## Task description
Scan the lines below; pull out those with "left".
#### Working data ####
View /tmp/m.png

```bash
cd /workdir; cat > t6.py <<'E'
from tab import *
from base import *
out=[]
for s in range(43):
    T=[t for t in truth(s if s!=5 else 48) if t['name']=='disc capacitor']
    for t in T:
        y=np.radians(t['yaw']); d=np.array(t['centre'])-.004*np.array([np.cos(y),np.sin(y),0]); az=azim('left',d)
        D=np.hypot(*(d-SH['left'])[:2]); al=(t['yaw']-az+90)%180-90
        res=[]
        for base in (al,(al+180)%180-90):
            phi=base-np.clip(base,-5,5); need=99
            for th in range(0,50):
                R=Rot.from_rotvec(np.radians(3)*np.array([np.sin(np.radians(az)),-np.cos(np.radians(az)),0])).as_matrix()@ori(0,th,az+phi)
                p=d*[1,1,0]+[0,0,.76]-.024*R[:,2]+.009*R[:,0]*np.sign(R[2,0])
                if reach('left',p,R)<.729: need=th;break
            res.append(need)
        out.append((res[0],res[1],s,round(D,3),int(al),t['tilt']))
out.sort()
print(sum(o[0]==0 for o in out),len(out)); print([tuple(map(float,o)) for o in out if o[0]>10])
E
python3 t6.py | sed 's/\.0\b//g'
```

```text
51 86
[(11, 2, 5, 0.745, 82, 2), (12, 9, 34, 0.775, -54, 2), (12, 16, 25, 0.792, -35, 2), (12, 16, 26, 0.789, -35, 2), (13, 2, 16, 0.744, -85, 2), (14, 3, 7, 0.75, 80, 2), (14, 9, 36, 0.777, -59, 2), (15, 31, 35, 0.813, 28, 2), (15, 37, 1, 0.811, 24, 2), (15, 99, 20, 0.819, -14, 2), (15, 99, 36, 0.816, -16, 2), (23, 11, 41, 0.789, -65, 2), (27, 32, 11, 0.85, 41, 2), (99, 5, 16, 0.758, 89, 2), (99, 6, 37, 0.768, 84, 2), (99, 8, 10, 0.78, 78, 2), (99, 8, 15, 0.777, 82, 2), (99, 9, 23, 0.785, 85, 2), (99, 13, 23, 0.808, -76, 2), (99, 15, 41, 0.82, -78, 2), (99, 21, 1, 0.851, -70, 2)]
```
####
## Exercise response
        y=np.radians(t['yaw']); d=np.array(t['centre'])-.004*np.array([np.cos(y),np.sin(y),0]); az=azim('left',d)
        D=np.hypot(*(d-SH['left'])[:2]); al=(t['yaw']-az+90)%180-90
                if reach('left',p,R)<.729: need=th;break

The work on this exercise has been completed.